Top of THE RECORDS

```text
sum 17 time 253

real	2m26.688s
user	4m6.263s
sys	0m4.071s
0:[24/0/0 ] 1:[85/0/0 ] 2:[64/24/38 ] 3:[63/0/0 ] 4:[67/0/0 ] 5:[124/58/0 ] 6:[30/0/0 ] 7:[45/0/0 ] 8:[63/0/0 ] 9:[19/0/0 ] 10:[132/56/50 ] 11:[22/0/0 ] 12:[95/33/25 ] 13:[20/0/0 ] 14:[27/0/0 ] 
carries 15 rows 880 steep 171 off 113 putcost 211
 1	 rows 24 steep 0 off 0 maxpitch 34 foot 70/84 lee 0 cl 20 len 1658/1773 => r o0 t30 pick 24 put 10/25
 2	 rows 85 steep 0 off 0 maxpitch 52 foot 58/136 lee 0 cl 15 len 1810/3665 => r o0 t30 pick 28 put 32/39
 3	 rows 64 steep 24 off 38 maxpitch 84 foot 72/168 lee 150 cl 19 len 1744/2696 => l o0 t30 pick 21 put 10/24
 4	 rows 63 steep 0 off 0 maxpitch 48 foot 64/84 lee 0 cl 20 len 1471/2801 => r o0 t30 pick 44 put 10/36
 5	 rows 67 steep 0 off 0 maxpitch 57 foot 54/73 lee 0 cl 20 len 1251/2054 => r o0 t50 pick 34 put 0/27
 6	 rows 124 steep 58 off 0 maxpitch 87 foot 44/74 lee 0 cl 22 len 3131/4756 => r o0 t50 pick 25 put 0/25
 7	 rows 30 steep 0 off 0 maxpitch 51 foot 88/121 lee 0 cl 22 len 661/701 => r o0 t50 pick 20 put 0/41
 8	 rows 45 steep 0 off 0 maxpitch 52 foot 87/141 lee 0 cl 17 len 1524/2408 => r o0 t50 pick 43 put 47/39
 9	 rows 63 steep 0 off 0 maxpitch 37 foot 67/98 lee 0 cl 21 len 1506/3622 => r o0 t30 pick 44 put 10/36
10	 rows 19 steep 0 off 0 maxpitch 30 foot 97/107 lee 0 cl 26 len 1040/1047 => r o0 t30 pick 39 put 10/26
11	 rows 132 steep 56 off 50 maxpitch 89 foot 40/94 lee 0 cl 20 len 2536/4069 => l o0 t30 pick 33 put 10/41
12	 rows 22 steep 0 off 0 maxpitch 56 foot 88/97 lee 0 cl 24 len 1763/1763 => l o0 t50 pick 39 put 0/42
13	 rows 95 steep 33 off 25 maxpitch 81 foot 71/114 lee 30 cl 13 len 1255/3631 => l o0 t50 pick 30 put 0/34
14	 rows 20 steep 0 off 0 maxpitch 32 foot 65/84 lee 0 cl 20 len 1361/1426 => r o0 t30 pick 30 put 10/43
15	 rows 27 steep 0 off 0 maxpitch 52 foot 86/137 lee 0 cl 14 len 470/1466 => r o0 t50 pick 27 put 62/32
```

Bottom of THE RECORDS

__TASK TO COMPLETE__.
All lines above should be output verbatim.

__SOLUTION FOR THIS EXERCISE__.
```text
sum 17 time 253

real	2m26.688s
user	4m6.263s
sys	0m4.071s
0:[24/0/0 ] 1:[85/0/0 ] 2:[64/24/38 ] 3:[63/0/0 ] 4:[67/0/0 ] 5:[124/58/0 ] 6:[30/0/0 ] 7:[45/0/0 ] 8:[63/0/0 ] 9:[19/0/0 ] 10:[132/56/50 ] 11:[22/0/0 ] 12:[95/33/25 ] 13:[20/0/0 ] 14:[27/0/0 ] 
carries 15 rows 880 steep 171 off 113 putcost 211
 1	 rows 24 steep 0 off 0 maxpitch 34 foot 70/84 lee 0 cl 20 len 1658/1773 => r o0 t30 pick 24 put 10/25
 2	 rows 85 steep 0 off 0 maxpitch 52 foot 58/136 lee 0 cl 15 len 1810/3665 => r o0 t30 pick 28 put 32/39
 3	 rows 64 steep 24 off 38 maxpitch 84 foot 72/168 lee 150 cl 19 len 1744/2696 => l o0 t30 pick 21 put 10/24
 4	 rows 63 steep 0 off 0 maxpitch 48 foot 64/84 lee 0 cl 20 len 1471/2801 => r o0 t30 pick 44 put 10/36
 5	 rows 67 steep 0 off 0 maxpitch 57 foot 54/73 lee 0 cl 20 len 1251/2054 => r o0 t50 pick 34 put 0/27
 6	 rows 124 steep 58 off 0 maxpitch 87 foot 44/74 lee 0 cl 22 len 3131/4756 => r o0 t50 pick 25 put 0/25
 7	 rows 30 steep 0 off 0 maxpitch 51 foot 88/121 lee 0 cl 22 len 661/701 => r o0 t50 pick 20 put 0/41
 8	 rows 45 steep 0 off 0 maxpitch 52 foot 87/141 lee 0 cl 17 len 1524/2408 => r o0 t50 pick 43 put 47/39
 9	 rows 63 steep 0 off 0 maxpitch 37 foot 67/98 lee 0 cl 21 len 1506/3622 => r o0 t30 pick 44 put 10/36
10	 rows 19 steep 0 off 0 maxpitch 30 foot 97/107 lee 0 cl 26 len 1040/1047 => r o0 t30 pick 39 put 10/26
11	 rows 132 steep 56 off 50 maxpitch 89 foot 40/94 lee 0 cl 20 len 2536/4069 => l o0 t30 pick 33 put 10/41
12	 rows 22 steep 0 off 0 maxpitch 56 foot 88/97 lee 0 cl 24 len 1763/1763 => l o0 t50 pick 39 put 0/42
13	 rows 95 steep 33 off 25 maxpitch 81 foot 71/114 lee 30 cl 13 len 1255/3631 => l o0 t50 pick 30 put 0/34
14	 rows 20 steep 0 off 0 maxpitch 32 foot 65/84 lee 0 cl 20 len 1361/1426 => r o0 t30 pick 30 put 10/43
15	 rows 27 steep 0 off 0 maxpitch 52 foot 86/137 lee 0 cl 14 len 470/1466 => r o0 t50 pick 27 put 62/32
```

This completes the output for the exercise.